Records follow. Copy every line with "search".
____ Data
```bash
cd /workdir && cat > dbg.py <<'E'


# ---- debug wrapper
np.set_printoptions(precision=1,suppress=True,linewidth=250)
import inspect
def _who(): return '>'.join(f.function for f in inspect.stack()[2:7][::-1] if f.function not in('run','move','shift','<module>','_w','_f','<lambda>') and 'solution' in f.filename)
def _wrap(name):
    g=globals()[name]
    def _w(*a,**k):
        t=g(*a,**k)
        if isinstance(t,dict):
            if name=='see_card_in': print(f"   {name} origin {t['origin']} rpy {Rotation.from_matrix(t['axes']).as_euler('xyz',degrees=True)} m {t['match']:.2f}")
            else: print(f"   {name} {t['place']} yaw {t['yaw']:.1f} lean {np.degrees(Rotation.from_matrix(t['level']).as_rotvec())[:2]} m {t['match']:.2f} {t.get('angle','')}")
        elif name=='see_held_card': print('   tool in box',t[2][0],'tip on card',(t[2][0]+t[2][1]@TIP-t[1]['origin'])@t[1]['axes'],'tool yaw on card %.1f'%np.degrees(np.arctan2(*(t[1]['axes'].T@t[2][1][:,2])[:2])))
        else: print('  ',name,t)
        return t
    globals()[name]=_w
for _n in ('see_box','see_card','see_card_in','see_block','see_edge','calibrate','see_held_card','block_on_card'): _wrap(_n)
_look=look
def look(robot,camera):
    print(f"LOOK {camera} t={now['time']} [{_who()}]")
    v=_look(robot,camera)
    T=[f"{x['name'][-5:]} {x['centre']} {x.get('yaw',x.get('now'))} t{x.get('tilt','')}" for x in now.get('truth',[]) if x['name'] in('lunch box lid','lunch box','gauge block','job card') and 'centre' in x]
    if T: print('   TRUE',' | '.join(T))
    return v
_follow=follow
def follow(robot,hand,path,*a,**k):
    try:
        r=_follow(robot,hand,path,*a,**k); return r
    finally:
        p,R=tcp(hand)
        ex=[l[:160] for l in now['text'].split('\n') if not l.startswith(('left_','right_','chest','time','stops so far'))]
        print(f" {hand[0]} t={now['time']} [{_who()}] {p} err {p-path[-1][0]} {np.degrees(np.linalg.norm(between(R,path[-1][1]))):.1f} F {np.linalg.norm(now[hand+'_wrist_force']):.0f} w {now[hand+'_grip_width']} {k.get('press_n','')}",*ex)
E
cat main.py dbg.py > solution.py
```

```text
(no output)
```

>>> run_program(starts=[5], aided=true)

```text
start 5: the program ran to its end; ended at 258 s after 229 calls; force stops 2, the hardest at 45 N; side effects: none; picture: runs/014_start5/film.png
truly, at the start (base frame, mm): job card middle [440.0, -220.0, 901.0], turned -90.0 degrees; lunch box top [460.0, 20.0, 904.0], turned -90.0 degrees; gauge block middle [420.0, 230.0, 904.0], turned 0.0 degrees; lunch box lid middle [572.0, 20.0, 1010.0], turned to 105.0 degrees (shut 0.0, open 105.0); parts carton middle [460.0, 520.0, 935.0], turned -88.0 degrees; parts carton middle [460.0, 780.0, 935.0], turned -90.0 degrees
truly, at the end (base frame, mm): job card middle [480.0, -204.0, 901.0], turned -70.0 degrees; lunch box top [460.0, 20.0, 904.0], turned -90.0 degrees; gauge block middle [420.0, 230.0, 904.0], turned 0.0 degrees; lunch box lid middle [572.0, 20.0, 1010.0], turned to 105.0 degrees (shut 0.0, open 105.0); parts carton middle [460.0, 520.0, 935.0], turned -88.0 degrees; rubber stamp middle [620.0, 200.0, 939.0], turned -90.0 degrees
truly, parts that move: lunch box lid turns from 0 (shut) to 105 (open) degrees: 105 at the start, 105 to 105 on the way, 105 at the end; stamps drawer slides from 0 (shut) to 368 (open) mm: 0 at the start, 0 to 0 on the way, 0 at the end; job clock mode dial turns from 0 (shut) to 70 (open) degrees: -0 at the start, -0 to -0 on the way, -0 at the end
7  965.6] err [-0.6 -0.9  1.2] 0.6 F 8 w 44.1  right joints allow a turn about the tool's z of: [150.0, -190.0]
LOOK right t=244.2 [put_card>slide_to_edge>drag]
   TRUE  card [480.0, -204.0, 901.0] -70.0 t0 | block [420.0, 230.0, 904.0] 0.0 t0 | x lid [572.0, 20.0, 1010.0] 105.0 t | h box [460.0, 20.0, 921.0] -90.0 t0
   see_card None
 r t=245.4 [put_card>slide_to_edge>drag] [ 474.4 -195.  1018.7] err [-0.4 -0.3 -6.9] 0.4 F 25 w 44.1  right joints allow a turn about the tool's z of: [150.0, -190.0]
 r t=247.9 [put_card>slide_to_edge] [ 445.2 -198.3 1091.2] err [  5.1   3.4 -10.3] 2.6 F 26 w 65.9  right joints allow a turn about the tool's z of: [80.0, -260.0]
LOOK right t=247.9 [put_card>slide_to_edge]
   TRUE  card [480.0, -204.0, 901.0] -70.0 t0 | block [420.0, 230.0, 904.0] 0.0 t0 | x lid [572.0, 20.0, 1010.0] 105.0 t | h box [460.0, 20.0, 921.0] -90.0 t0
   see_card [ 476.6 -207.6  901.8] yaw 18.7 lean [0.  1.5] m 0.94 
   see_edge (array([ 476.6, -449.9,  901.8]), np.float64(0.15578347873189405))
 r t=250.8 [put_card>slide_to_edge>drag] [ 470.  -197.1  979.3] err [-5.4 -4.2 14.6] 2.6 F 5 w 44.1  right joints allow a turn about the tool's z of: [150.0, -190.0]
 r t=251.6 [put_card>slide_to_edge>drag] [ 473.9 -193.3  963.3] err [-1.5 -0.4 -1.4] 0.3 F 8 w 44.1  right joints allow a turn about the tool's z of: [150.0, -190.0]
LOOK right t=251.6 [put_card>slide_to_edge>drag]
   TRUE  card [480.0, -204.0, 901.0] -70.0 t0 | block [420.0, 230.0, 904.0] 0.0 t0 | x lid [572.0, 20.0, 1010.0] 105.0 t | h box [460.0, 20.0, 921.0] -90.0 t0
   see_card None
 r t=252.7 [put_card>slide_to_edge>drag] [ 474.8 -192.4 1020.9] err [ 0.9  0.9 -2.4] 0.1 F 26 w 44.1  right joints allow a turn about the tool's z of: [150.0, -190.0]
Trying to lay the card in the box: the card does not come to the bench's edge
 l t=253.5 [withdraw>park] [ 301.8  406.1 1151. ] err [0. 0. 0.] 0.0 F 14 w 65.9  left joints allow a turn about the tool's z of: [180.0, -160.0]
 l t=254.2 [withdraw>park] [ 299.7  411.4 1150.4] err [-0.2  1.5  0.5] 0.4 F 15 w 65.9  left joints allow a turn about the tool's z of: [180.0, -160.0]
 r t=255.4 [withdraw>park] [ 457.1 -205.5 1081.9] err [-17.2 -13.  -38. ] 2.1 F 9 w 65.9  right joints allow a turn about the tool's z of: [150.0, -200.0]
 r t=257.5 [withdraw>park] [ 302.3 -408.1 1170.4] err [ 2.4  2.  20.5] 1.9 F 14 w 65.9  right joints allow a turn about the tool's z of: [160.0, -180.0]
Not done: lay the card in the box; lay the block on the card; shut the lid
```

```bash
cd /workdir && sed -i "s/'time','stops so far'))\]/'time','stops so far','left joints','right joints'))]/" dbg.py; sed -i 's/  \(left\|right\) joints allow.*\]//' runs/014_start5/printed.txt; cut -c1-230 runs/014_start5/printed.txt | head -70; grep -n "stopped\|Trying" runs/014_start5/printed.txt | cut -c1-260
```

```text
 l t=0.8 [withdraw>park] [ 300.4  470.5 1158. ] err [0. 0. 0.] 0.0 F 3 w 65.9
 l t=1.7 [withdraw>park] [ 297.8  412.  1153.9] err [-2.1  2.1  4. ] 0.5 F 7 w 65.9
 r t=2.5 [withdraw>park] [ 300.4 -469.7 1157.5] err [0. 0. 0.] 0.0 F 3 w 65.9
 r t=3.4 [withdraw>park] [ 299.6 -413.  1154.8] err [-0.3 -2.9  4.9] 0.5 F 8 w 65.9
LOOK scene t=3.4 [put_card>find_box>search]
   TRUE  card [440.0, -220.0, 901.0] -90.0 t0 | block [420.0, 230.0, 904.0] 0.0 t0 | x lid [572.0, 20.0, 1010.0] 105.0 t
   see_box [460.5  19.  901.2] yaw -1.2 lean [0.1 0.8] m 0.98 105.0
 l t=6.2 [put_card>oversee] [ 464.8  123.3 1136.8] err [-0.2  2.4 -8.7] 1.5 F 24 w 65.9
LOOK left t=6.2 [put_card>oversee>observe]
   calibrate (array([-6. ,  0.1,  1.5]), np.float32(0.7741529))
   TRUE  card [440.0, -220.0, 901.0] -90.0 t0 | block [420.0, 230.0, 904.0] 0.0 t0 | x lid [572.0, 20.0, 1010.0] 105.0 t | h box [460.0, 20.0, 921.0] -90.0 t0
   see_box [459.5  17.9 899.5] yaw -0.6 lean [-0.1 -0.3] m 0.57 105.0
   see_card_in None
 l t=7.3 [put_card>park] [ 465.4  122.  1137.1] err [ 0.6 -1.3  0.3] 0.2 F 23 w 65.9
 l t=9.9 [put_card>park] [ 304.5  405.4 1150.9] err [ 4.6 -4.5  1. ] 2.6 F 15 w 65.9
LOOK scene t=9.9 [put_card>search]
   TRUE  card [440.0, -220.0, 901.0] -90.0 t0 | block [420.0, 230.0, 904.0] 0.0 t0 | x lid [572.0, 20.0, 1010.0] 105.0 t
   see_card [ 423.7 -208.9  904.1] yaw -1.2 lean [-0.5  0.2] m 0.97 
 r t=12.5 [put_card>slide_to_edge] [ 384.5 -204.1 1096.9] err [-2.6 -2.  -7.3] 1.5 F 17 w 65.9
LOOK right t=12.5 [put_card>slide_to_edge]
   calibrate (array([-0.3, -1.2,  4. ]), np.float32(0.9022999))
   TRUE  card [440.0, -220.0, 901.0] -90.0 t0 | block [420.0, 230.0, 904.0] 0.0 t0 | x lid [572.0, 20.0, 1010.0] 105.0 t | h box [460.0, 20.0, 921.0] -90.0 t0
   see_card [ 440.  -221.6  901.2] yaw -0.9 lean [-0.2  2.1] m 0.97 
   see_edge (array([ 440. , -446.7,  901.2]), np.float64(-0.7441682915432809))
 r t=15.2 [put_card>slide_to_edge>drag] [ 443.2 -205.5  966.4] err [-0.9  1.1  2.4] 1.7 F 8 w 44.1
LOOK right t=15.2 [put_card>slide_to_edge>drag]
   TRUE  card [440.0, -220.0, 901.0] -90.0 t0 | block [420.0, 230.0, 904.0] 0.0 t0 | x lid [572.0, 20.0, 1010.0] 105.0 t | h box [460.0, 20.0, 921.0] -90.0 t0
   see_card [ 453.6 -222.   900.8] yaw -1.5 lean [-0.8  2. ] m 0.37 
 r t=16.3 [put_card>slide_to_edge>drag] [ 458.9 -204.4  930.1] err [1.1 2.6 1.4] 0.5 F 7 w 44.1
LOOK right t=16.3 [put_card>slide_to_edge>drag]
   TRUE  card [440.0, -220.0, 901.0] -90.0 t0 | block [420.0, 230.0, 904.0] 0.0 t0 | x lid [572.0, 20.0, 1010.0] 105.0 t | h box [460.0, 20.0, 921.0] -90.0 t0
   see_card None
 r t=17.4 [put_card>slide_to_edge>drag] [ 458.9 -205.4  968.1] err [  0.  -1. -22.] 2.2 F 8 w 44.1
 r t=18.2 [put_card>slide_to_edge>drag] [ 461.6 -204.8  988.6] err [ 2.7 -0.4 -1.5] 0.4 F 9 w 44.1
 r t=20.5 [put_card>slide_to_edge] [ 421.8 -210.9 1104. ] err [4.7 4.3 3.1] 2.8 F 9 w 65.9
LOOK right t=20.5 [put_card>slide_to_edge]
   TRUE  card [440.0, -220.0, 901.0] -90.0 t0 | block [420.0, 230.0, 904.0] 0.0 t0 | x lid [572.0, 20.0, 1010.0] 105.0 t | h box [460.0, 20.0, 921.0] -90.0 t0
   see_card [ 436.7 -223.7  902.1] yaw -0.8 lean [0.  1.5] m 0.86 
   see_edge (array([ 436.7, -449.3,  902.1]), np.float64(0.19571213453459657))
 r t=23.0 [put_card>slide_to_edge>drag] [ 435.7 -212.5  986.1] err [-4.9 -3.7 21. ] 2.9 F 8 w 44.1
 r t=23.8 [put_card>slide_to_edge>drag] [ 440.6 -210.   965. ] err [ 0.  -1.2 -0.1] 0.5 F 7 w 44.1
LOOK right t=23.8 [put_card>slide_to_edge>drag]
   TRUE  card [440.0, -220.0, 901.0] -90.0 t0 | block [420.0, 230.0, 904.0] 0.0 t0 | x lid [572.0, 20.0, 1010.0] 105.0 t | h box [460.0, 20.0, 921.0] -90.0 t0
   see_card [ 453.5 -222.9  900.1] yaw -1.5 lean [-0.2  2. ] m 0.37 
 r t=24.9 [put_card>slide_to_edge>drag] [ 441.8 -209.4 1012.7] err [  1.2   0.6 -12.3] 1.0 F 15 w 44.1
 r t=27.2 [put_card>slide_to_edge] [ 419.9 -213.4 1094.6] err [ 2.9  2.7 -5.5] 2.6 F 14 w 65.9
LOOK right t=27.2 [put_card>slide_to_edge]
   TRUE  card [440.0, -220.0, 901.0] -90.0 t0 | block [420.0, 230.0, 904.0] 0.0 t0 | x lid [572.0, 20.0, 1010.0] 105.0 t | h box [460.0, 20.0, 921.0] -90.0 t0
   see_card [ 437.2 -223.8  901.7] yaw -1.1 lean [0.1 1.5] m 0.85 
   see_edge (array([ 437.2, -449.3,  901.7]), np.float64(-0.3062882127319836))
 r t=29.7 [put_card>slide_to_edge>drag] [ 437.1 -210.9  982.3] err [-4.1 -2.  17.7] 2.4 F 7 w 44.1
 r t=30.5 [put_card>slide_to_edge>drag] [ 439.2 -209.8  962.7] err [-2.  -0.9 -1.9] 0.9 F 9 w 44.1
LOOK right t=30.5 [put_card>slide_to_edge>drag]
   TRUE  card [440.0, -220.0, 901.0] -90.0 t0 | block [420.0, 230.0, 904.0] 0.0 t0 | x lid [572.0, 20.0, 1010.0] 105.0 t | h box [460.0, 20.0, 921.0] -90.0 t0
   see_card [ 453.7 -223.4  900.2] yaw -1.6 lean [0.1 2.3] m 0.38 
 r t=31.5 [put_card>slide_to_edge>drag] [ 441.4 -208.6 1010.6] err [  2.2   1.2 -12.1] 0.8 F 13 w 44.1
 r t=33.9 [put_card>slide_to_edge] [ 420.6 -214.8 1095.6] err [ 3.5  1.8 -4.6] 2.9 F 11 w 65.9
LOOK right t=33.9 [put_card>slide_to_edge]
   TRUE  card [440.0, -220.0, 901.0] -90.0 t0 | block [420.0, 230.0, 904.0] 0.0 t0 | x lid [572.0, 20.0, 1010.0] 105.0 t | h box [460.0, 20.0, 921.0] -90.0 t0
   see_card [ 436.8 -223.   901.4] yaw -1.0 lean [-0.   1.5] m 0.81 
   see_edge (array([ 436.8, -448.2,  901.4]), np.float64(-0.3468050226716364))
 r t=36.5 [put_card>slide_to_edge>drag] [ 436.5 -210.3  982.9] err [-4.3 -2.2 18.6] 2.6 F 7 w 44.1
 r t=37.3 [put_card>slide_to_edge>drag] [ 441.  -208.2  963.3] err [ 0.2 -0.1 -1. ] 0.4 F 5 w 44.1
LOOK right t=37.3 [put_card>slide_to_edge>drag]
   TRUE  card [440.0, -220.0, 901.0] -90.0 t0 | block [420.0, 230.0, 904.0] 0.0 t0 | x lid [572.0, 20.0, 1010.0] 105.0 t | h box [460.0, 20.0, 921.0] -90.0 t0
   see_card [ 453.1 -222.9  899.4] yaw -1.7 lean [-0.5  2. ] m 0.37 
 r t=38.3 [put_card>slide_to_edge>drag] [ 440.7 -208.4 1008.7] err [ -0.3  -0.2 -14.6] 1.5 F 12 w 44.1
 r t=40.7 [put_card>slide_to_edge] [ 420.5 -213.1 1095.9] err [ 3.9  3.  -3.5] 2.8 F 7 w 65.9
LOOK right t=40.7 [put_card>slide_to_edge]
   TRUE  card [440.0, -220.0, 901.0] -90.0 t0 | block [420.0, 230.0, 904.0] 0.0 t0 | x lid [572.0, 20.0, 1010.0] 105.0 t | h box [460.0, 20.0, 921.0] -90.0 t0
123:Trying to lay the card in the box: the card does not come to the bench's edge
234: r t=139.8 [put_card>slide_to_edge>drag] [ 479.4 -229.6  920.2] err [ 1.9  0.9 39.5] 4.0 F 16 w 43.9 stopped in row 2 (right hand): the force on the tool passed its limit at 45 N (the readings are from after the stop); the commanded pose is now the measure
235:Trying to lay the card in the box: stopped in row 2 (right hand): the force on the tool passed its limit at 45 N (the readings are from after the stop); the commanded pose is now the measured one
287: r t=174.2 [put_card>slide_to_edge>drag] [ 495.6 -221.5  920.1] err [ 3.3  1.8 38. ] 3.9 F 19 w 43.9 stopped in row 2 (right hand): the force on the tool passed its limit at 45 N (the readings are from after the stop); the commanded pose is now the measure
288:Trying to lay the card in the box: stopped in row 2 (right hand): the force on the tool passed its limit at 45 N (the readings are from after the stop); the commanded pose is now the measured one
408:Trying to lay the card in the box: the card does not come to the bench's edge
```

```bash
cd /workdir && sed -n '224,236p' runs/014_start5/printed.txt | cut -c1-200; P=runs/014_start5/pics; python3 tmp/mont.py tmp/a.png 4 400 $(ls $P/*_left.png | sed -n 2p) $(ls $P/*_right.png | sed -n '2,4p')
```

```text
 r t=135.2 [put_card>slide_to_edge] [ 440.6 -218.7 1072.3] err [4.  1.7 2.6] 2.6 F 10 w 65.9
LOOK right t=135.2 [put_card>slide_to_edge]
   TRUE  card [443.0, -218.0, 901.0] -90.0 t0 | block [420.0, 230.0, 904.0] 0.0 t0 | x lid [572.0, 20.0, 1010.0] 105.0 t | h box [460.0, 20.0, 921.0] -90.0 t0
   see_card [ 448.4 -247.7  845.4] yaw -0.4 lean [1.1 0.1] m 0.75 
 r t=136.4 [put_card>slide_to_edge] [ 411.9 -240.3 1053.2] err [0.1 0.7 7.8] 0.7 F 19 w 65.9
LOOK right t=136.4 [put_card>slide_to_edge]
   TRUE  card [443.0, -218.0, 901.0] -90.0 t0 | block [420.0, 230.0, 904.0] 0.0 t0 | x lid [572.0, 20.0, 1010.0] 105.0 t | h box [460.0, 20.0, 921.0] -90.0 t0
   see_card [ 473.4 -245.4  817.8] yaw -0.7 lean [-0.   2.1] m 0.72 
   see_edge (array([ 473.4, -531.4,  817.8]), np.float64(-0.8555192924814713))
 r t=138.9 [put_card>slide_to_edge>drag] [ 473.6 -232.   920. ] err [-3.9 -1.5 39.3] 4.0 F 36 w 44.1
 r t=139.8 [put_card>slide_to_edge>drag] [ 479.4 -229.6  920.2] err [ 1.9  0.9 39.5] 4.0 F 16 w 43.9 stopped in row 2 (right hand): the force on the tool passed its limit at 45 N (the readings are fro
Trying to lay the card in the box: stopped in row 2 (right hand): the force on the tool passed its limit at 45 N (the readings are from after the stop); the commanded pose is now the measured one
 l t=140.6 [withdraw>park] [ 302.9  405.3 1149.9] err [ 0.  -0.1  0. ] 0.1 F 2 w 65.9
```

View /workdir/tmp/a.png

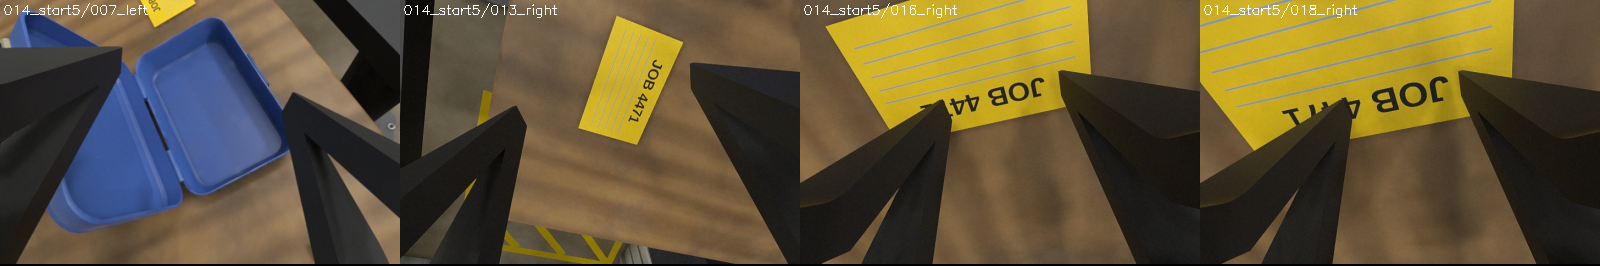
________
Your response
LOOK scene t=3.4 [put_card>find_box>search]
LOOK scene t=9.9 [put_card>search]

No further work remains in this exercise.